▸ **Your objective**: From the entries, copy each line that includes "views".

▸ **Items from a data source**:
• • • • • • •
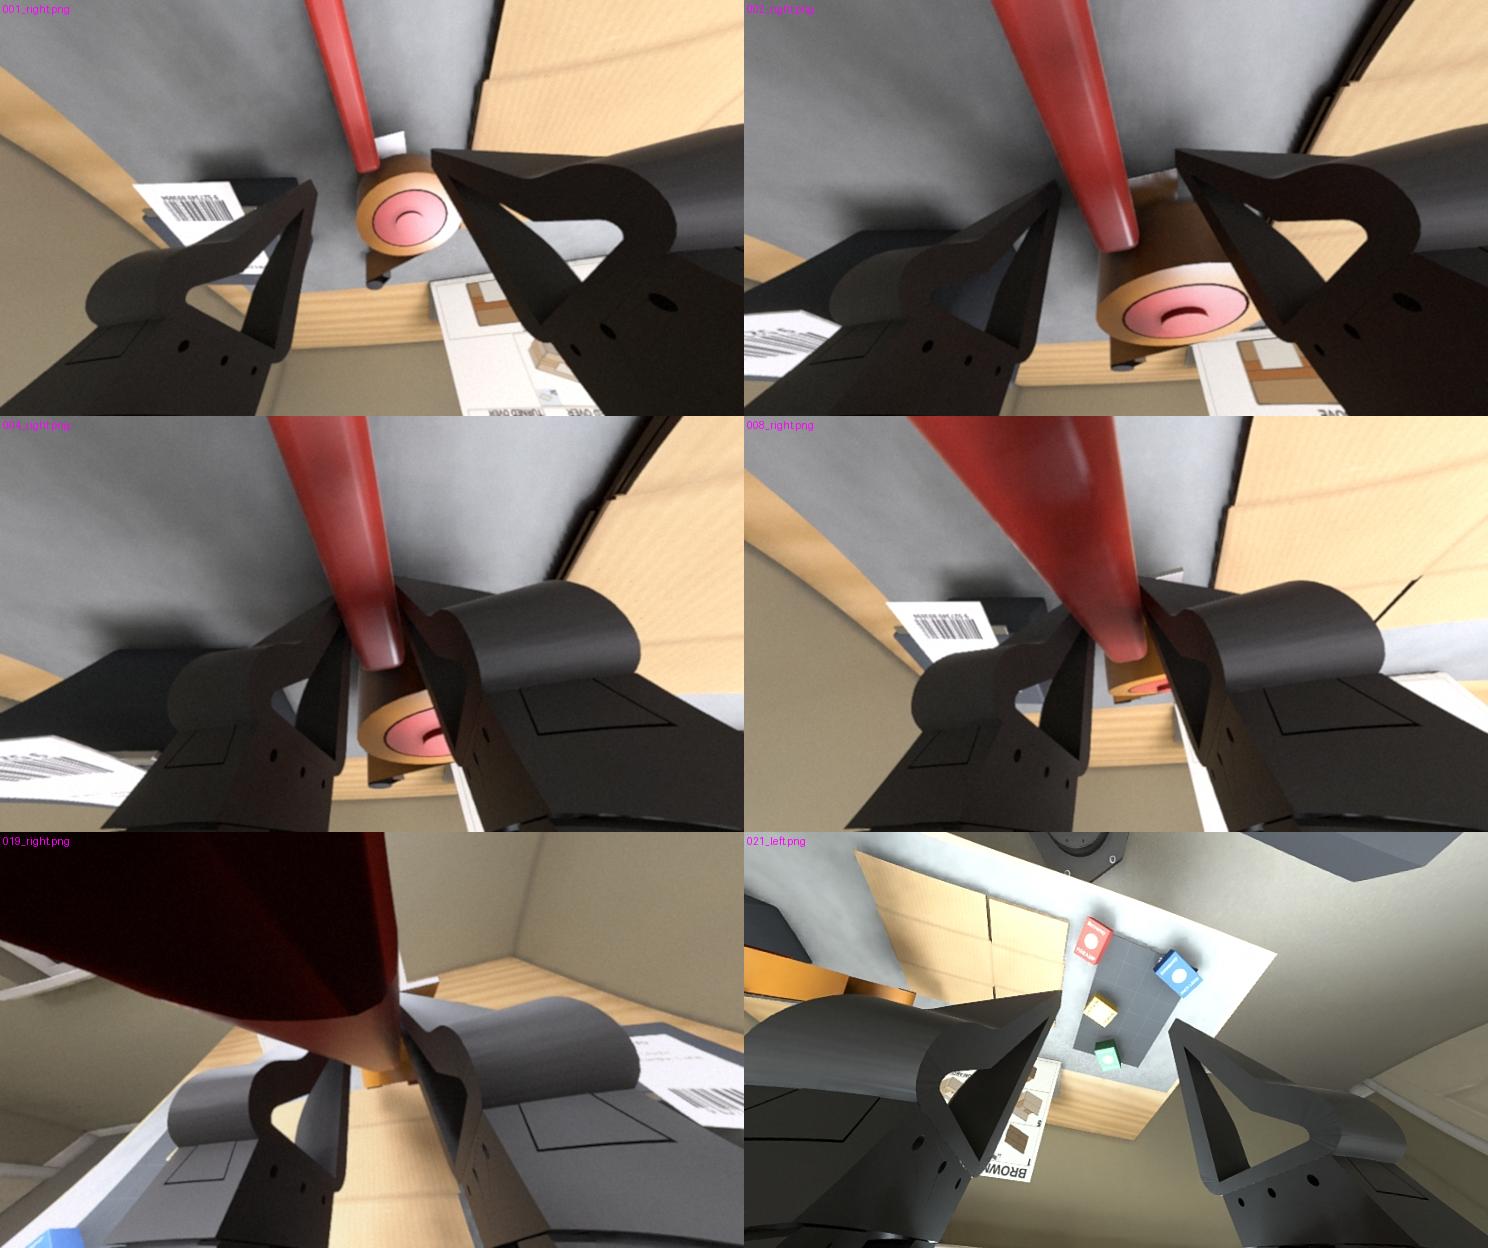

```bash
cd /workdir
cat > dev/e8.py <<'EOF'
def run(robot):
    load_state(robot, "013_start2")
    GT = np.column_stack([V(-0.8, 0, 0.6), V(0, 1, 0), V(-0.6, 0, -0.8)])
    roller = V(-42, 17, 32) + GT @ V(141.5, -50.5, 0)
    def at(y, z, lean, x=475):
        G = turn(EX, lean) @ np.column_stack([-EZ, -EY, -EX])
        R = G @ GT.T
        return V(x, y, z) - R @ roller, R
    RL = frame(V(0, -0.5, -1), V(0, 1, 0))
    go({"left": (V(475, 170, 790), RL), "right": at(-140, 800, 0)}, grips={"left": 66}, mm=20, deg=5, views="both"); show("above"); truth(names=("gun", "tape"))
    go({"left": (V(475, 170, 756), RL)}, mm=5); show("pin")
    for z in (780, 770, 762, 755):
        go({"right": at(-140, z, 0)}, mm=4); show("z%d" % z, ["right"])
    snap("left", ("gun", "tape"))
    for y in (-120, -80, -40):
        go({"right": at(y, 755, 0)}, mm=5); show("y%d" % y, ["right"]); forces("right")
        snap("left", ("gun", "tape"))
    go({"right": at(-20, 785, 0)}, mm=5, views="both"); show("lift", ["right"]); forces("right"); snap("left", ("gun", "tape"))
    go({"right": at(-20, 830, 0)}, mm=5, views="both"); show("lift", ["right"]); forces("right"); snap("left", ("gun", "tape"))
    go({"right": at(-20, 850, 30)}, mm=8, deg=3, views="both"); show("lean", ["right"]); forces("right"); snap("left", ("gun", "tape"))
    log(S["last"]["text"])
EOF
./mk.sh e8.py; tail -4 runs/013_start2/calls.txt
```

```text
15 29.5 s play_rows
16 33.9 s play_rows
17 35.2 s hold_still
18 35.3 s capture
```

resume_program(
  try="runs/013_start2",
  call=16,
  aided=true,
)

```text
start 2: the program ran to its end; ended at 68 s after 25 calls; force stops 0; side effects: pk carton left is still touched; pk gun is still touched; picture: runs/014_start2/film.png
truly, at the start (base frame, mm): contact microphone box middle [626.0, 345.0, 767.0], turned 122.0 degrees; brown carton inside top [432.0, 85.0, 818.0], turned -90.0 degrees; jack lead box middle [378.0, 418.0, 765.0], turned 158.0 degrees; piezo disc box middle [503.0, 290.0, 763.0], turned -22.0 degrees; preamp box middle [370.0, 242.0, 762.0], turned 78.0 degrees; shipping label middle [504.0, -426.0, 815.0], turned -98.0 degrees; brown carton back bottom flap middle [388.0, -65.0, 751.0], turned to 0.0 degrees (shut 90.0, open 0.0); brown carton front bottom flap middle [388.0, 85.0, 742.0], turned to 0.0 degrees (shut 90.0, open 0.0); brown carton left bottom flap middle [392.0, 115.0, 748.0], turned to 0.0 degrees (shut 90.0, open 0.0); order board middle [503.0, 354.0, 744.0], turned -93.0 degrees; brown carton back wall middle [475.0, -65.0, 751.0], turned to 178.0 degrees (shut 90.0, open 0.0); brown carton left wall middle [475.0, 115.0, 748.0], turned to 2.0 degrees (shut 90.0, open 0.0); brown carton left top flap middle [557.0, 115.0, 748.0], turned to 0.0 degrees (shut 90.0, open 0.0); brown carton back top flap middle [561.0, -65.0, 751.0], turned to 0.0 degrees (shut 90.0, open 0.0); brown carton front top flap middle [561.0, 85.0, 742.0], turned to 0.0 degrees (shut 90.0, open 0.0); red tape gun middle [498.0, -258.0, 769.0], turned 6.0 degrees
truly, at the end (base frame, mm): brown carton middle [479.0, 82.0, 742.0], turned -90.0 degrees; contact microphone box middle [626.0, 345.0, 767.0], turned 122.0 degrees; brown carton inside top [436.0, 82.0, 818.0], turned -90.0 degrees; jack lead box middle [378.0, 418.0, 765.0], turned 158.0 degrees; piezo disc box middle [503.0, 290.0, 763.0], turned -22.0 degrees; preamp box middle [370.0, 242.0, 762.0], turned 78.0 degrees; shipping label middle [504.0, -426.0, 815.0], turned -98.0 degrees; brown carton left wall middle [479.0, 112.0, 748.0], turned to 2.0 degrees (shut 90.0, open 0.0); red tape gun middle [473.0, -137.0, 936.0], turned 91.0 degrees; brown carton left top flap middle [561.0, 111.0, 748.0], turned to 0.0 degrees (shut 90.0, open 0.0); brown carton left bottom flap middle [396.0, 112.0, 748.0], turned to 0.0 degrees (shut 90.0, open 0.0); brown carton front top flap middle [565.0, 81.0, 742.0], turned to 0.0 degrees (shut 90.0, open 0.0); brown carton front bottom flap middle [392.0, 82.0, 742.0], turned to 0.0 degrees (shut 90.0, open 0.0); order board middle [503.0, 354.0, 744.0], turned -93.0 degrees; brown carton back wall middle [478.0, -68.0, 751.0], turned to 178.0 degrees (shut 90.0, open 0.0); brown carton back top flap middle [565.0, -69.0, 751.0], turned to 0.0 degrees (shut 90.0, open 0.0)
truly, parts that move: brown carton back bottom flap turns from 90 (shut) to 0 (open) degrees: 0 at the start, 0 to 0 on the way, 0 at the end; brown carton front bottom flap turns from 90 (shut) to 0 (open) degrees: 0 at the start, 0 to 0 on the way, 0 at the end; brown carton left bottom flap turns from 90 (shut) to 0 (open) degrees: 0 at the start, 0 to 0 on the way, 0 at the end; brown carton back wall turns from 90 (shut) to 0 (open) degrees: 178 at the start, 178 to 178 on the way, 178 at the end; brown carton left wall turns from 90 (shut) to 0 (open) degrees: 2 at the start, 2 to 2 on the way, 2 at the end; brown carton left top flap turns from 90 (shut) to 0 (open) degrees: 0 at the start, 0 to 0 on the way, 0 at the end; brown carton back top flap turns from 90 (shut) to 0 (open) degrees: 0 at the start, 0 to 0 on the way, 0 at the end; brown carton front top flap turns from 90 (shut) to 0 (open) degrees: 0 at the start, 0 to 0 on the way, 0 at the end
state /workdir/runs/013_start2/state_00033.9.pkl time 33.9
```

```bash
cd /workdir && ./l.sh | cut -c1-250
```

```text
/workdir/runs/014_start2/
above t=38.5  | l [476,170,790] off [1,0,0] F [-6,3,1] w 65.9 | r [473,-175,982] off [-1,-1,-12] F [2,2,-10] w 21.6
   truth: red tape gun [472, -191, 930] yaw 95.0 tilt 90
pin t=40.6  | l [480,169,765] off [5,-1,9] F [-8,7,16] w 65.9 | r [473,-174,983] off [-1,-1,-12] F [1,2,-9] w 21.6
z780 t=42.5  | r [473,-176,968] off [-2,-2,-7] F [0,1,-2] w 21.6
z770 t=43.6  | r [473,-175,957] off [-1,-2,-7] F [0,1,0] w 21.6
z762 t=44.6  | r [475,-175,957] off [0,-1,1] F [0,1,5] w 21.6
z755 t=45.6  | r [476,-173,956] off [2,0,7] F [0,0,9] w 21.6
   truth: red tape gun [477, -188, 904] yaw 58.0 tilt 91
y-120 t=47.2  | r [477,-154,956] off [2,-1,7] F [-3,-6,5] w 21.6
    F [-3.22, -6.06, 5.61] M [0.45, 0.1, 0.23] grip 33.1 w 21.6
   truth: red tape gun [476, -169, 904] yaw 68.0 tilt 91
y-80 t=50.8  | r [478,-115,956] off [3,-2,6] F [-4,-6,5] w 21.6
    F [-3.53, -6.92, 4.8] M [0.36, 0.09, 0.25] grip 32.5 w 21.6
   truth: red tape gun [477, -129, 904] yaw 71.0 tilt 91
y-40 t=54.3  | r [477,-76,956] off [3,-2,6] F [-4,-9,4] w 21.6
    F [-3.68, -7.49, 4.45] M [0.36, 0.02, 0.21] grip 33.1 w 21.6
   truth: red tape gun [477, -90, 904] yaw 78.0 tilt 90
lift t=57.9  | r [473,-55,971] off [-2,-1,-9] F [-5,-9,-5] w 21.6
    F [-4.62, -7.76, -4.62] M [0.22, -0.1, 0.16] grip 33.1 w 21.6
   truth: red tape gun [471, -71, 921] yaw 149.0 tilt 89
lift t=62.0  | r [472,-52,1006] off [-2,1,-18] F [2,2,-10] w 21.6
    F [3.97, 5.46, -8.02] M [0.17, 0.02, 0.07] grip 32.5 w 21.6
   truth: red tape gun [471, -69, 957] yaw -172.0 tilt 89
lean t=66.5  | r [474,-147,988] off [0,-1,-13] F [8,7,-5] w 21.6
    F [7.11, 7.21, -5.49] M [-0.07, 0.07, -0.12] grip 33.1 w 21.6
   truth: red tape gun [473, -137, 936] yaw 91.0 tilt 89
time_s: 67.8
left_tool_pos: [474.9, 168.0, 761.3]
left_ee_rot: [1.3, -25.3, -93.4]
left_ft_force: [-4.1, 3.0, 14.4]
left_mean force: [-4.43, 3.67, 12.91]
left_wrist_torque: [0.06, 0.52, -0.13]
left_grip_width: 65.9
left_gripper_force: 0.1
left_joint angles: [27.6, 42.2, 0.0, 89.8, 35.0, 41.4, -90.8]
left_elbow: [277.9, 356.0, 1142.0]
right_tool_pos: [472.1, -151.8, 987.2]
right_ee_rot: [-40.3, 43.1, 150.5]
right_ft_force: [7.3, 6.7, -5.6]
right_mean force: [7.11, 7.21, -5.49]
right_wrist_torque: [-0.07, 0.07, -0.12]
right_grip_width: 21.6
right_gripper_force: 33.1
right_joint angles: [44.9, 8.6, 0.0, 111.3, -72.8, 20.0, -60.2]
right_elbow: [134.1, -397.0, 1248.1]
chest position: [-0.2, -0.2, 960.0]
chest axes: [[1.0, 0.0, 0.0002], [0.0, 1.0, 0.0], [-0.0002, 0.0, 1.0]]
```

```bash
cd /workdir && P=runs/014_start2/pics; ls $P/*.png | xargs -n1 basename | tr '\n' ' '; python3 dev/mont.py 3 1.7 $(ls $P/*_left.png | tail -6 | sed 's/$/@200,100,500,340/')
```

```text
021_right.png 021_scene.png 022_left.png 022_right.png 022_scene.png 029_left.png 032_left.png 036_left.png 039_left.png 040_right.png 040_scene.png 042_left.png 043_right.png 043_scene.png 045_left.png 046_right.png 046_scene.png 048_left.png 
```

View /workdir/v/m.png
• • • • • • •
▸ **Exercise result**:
    go({"left": (V(475, 170, 790), RL), "right": at(-140, 800, 0)}, grips={"left": 66}, mm=20, deg=5, views="both"); show("above"); truth(names=("gun", "tape"))
    go({"right": at(-20, 785, 0)}, mm=5, views="both"); show("lift", ["right"]); forces("right"); snap("left", ("gun", "tape"))
    go({"right": at(-20, 830, 0)}, mm=5, views="both"); show("lift", ["right"]); forces("right"); snap("left", ("gun", "tape"))
    go({"right": at(-20, 850, 30)}, mm=8, deg=3, views="both"); show("lean", ["right"]); forces("right"); snap("left", ("gun", "tape"))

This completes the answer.